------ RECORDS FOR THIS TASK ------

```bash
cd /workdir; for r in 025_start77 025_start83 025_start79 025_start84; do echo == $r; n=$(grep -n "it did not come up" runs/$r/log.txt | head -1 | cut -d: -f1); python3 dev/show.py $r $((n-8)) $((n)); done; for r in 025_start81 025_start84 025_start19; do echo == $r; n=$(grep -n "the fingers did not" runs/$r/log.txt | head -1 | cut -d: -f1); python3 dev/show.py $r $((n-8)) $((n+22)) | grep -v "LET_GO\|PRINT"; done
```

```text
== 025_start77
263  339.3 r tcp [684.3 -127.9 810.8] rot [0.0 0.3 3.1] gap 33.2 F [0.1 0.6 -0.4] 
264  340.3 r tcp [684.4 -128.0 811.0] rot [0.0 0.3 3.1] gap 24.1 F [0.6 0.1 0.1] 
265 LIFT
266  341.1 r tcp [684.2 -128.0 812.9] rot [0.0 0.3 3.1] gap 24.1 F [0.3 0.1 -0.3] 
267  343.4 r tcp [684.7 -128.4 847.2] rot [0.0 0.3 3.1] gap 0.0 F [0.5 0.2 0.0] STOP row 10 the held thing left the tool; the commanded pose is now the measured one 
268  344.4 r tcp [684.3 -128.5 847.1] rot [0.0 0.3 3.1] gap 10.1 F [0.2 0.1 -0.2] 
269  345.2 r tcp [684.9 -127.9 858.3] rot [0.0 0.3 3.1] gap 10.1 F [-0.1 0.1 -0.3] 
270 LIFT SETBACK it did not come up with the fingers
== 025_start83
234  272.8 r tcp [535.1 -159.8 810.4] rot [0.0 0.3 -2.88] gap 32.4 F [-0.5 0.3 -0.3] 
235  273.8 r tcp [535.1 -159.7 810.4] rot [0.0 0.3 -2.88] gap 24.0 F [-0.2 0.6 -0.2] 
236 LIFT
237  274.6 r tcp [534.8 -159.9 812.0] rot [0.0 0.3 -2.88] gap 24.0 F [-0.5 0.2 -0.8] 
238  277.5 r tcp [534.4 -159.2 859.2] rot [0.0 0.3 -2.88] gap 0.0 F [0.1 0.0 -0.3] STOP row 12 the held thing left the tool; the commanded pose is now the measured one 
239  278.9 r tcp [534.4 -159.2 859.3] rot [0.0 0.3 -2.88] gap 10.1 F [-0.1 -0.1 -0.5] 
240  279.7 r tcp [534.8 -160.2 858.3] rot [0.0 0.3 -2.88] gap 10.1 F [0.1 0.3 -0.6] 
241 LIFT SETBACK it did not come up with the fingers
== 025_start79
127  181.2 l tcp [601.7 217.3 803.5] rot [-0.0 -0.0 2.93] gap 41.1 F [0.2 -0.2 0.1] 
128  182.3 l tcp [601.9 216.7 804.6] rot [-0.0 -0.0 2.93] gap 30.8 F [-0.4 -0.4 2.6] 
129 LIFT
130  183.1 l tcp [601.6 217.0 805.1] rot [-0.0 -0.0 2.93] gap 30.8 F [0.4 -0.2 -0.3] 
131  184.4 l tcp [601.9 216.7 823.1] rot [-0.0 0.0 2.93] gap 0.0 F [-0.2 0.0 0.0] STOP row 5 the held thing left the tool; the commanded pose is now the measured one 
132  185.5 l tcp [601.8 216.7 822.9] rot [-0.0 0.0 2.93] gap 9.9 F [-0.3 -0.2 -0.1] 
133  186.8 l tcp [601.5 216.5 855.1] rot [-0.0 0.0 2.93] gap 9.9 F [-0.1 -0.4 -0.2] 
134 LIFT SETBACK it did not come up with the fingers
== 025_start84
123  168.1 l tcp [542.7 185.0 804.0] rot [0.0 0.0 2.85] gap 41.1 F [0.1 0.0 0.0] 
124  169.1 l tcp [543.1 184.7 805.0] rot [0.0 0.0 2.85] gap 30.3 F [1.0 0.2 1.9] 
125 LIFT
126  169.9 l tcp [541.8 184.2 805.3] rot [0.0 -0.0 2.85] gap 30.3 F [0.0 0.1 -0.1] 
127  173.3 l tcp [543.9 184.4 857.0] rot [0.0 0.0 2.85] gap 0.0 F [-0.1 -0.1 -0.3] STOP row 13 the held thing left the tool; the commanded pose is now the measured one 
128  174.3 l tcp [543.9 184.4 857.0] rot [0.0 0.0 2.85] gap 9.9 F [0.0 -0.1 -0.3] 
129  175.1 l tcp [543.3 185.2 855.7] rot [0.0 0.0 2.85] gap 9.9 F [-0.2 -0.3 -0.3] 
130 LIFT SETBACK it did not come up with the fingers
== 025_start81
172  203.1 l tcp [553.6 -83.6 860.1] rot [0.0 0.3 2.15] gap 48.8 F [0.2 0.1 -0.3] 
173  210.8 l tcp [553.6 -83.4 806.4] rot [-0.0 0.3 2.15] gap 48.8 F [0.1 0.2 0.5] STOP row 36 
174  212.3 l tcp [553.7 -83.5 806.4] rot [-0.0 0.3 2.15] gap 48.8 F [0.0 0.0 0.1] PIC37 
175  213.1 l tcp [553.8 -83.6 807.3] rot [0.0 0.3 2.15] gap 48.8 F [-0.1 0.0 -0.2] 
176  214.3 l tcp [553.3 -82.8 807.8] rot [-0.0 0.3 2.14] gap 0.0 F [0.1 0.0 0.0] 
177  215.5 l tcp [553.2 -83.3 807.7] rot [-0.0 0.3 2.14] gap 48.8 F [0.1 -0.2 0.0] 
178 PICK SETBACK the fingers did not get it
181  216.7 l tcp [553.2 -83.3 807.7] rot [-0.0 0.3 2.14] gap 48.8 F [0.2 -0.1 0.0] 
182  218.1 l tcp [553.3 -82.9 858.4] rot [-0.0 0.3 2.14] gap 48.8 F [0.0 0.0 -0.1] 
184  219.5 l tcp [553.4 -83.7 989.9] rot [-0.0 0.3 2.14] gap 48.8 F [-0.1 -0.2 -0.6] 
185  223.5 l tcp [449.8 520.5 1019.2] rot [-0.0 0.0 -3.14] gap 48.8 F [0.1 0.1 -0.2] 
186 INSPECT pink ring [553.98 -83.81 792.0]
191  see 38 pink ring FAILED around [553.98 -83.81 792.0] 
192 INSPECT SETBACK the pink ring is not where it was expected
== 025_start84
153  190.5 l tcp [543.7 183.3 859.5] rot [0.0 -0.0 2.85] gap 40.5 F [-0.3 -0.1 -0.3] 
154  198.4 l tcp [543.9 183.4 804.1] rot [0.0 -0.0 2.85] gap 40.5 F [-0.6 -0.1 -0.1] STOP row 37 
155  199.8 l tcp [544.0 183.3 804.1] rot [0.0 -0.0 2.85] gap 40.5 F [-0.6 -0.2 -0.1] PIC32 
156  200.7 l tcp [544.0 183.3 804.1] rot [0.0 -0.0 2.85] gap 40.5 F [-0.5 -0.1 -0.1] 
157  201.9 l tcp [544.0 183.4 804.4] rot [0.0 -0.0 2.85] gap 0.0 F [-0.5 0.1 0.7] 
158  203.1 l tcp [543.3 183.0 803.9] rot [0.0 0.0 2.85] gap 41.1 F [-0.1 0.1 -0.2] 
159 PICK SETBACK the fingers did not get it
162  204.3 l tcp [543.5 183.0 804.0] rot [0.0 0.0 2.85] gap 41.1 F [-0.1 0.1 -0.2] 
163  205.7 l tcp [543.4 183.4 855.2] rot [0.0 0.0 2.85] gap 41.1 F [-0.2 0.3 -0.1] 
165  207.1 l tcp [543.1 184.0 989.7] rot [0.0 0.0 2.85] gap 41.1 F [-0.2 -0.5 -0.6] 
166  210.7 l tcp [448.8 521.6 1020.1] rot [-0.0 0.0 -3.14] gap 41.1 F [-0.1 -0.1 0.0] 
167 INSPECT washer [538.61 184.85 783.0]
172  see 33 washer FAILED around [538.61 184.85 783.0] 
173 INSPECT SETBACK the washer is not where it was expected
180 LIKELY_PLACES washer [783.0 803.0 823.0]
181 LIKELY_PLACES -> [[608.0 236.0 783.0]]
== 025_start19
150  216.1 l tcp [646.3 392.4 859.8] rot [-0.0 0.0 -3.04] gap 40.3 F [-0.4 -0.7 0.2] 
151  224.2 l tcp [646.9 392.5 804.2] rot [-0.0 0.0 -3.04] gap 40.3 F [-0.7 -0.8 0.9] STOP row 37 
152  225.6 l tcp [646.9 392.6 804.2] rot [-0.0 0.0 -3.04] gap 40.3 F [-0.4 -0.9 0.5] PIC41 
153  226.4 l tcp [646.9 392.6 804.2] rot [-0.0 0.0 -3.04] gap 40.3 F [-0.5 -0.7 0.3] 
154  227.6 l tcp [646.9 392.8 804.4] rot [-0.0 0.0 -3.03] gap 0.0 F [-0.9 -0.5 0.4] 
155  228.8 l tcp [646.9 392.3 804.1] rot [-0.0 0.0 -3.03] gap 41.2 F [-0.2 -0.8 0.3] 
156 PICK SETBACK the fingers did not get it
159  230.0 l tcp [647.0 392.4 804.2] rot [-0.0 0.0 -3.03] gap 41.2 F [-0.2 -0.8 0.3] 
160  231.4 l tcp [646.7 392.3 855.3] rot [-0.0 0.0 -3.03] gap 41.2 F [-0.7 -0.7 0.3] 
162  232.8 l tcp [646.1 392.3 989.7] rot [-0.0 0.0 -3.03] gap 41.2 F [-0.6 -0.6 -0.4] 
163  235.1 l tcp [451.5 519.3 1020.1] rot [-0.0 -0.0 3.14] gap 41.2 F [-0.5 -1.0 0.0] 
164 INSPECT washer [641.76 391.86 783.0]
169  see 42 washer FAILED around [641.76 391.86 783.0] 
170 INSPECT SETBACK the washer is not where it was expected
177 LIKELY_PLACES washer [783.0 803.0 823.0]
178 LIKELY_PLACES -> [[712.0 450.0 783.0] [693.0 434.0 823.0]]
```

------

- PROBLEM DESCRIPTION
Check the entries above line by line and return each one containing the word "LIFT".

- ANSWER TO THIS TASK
265 LIFT
270 LIFT SETBACK it did not come up with the fingers
236 LIFT
241 LIFT SETBACK it did not come up with the fingers
129 LIFT
134 LIFT SETBACK it did not come up with the fingers
125 LIFT
130 LIFT SETBACK it did not come up with the fingers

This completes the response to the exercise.